Small offset tests are often more challenging than wall tests, the passenger cell will distort more as the un-blocked mass of the vehicle tries to go past the obstacle. But the real issue here is the Tesla's seemingly terrible crumple zone performance. There's not much crumple, and so much of the impact gets transmitted through the solid structure that a rear wheel is nearly torn off. At 35 miles per hour! That's going to be...rough on passengers.

Obviously needs more triangles in the interstage crumple zone
 
Small offset tests are often more challenging than wall tests, the passenger cell will distort more as the un-blocked mass of the vehicle tries to go past the obstacle. But the real issue here is the Tesla's seemingly terrible crumple zone performance. There's not much crumple, and so much of the impact gets transmitted through the solid structure that a rear wheel is nearly torn off. At 35 miles per hour! That's going to be...rough on passengers.

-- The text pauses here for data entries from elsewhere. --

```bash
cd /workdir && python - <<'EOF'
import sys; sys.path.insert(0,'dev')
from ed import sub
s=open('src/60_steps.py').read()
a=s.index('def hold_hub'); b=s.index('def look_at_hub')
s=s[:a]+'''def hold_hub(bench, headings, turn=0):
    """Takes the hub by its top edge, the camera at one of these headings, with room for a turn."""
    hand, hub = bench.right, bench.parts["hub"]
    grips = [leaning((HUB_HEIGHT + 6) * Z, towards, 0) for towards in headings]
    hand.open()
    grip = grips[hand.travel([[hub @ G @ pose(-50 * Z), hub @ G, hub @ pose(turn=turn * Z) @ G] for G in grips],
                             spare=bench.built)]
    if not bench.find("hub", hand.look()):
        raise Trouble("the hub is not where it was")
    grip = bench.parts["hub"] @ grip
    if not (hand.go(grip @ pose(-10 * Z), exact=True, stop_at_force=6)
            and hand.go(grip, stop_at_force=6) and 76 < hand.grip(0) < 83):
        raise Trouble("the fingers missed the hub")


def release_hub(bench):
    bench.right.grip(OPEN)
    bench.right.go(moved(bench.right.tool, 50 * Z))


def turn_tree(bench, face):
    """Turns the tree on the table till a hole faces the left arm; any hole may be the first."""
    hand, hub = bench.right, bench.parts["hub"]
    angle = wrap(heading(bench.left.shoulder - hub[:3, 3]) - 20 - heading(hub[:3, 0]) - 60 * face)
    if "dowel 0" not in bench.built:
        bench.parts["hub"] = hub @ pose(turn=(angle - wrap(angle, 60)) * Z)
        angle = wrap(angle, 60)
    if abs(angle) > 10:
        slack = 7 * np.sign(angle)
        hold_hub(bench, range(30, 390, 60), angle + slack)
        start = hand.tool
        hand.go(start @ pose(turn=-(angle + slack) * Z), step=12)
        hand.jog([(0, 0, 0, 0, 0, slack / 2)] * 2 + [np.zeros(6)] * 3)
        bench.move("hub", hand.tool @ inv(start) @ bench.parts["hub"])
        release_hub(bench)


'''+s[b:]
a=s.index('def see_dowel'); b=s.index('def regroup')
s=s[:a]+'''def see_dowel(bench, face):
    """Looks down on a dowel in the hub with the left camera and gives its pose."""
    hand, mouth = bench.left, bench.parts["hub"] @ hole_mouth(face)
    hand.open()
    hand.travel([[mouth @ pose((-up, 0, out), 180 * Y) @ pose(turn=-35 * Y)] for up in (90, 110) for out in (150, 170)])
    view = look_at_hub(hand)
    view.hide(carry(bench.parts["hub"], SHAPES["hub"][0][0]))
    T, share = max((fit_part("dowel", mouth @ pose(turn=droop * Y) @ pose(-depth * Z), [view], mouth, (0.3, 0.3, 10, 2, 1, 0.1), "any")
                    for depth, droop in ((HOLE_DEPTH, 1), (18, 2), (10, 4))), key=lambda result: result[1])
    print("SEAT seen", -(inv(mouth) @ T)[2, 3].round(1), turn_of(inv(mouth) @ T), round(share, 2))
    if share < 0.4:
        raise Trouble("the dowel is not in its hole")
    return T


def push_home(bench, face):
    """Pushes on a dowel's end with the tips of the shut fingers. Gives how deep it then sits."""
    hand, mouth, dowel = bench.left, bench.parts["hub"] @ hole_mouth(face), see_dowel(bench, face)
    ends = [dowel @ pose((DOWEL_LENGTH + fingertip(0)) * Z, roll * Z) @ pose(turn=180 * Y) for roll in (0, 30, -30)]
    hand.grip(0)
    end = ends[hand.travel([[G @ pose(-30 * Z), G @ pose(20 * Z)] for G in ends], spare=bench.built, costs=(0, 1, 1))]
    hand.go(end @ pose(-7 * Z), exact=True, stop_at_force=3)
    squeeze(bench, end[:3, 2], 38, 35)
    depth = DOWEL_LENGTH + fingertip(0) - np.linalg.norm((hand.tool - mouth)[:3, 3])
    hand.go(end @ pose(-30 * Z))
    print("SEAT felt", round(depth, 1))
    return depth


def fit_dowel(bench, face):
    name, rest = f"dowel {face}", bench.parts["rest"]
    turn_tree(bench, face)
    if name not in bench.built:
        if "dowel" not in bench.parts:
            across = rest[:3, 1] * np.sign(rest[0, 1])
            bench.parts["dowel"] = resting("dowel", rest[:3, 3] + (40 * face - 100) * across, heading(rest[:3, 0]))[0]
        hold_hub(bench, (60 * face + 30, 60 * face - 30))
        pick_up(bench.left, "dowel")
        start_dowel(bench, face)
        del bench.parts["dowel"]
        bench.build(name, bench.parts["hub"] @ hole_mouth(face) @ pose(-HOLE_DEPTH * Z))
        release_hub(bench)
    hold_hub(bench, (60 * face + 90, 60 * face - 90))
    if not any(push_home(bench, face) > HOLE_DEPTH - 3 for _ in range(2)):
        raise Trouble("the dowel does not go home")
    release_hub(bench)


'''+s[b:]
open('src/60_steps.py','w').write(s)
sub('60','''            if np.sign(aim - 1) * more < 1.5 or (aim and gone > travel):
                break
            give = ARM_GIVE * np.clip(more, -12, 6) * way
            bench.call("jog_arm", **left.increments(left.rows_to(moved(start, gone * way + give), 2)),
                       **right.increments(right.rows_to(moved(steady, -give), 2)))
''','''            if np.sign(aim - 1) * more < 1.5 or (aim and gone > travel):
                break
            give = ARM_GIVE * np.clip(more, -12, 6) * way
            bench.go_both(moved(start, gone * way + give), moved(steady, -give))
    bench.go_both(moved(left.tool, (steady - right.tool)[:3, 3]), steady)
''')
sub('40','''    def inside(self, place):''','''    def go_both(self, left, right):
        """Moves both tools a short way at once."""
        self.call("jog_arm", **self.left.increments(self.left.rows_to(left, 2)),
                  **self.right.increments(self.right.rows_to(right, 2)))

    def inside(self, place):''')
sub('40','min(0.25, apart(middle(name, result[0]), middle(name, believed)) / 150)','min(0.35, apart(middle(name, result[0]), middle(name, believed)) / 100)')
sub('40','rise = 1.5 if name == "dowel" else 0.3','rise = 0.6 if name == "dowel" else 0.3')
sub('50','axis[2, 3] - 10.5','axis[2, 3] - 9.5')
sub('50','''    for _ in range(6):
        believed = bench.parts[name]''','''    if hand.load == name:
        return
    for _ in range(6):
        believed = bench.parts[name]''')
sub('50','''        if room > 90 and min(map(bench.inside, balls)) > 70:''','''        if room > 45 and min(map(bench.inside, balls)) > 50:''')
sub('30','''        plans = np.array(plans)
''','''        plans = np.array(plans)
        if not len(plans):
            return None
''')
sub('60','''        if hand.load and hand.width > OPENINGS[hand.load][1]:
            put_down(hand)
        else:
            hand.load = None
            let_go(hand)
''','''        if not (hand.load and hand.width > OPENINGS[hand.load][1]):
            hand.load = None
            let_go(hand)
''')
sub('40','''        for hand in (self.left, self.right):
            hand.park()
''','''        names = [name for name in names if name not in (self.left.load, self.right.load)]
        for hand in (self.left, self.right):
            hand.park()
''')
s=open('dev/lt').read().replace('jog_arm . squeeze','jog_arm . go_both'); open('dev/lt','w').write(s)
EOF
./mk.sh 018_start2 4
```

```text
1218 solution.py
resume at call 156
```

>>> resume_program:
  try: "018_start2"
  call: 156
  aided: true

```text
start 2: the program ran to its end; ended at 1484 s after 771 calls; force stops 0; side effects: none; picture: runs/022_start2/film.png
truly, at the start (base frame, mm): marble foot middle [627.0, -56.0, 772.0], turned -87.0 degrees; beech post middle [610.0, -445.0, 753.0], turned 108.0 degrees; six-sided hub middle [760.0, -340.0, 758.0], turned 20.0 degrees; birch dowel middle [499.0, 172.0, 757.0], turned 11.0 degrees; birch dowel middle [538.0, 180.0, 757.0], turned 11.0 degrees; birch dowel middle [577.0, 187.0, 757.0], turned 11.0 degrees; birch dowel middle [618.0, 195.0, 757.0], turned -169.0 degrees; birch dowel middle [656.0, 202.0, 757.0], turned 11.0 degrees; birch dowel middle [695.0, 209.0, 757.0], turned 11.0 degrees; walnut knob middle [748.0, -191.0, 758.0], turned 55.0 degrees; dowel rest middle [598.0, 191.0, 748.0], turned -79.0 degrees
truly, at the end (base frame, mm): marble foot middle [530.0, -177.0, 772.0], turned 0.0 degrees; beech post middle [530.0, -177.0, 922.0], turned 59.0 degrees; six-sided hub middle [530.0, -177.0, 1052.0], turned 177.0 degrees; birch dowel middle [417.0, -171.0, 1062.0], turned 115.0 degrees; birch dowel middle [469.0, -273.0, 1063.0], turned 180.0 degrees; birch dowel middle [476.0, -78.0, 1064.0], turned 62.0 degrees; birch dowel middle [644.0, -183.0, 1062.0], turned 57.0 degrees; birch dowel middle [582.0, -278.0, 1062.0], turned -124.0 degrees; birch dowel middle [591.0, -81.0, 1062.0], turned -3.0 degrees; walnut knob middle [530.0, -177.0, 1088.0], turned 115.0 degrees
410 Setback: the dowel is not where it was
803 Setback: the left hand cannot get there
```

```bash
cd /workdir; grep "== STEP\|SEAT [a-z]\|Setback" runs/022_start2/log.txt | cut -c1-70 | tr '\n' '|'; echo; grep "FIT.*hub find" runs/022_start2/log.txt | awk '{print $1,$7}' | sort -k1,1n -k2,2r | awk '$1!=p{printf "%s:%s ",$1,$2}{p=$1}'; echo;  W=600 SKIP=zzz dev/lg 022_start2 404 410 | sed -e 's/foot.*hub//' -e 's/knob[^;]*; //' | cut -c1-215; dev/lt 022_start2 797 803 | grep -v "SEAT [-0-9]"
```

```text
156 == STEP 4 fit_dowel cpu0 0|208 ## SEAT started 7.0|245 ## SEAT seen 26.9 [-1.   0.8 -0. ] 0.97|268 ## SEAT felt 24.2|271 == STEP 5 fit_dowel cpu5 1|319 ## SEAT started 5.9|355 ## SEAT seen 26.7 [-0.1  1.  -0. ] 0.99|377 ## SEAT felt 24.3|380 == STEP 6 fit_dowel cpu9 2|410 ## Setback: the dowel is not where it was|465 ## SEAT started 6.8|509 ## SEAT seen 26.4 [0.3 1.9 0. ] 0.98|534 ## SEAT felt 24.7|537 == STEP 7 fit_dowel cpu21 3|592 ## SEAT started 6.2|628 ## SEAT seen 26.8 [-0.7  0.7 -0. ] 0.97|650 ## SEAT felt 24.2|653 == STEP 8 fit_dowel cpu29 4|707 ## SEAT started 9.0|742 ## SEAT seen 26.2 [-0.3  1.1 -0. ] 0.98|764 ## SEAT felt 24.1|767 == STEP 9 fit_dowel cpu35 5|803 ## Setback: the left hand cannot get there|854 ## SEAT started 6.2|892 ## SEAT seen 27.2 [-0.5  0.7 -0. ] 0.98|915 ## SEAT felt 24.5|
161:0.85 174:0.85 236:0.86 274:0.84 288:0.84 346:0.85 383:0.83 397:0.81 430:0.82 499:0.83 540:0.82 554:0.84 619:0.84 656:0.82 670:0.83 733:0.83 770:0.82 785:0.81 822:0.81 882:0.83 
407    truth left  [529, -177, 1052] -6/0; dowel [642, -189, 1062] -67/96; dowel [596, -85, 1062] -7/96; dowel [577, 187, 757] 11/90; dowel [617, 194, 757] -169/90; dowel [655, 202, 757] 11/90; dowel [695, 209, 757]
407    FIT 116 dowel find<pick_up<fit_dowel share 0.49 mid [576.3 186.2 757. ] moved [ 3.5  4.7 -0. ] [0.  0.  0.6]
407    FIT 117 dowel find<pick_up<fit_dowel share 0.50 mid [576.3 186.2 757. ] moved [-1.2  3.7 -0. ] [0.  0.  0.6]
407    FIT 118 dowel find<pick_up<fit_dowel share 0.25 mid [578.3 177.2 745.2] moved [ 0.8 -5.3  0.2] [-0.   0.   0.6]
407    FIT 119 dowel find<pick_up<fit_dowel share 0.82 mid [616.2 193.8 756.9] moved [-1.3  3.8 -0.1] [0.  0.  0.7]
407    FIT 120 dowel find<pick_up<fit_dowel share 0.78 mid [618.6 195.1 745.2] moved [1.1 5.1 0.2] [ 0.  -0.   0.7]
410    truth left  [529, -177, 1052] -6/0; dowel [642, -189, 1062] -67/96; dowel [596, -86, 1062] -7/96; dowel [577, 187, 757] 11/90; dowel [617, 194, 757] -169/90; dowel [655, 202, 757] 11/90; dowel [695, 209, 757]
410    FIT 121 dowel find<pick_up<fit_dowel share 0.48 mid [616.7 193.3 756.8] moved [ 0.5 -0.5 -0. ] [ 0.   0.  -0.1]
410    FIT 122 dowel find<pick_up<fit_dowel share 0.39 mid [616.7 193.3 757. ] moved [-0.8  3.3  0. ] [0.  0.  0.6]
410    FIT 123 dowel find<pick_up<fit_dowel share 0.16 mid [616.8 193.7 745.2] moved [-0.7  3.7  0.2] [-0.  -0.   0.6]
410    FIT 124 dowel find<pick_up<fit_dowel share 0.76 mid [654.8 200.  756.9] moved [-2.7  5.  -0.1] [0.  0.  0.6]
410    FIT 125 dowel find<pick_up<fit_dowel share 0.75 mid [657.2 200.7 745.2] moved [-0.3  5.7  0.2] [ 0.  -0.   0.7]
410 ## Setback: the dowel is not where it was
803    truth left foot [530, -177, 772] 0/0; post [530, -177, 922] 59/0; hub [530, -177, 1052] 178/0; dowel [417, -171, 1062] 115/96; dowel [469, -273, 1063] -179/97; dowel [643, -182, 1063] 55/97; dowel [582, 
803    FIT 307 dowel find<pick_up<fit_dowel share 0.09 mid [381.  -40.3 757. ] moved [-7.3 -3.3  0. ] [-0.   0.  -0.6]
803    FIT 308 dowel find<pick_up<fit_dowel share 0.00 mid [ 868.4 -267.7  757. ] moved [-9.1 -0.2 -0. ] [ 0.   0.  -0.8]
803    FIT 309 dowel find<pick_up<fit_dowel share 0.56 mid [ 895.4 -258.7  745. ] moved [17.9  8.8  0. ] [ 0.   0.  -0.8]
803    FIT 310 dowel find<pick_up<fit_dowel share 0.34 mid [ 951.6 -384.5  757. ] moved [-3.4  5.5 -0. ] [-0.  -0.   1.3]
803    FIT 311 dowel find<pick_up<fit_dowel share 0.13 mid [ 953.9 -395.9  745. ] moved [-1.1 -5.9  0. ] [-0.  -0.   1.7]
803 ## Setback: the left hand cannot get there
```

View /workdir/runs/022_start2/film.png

I strongly doubt that Tesla did this, but there was a european concept for electric vehicles, where the passenger compartment 'floats' in an interior crumple zone, with a rigid exoskeleton. its supposed to solve the problem with heavy battery powered vehicles requiring large crumple zones
 
I strongly doubt that Tesla did this, but there was a european concept for electric vehicles, where the passenger compartment 'floats' in an interior crumple zone, with a rigid exoskeleton. its supposed to solve the problem with heavy battery powered vehicles requiring large crumple zones
In the USA, NHTSA as a government agency and IIHS as a nonprofit organization attend to these vehicle safety matters, but as an EU expat living in the USA, I have no clue nor interest whatsoever in what the current European equivalents might be.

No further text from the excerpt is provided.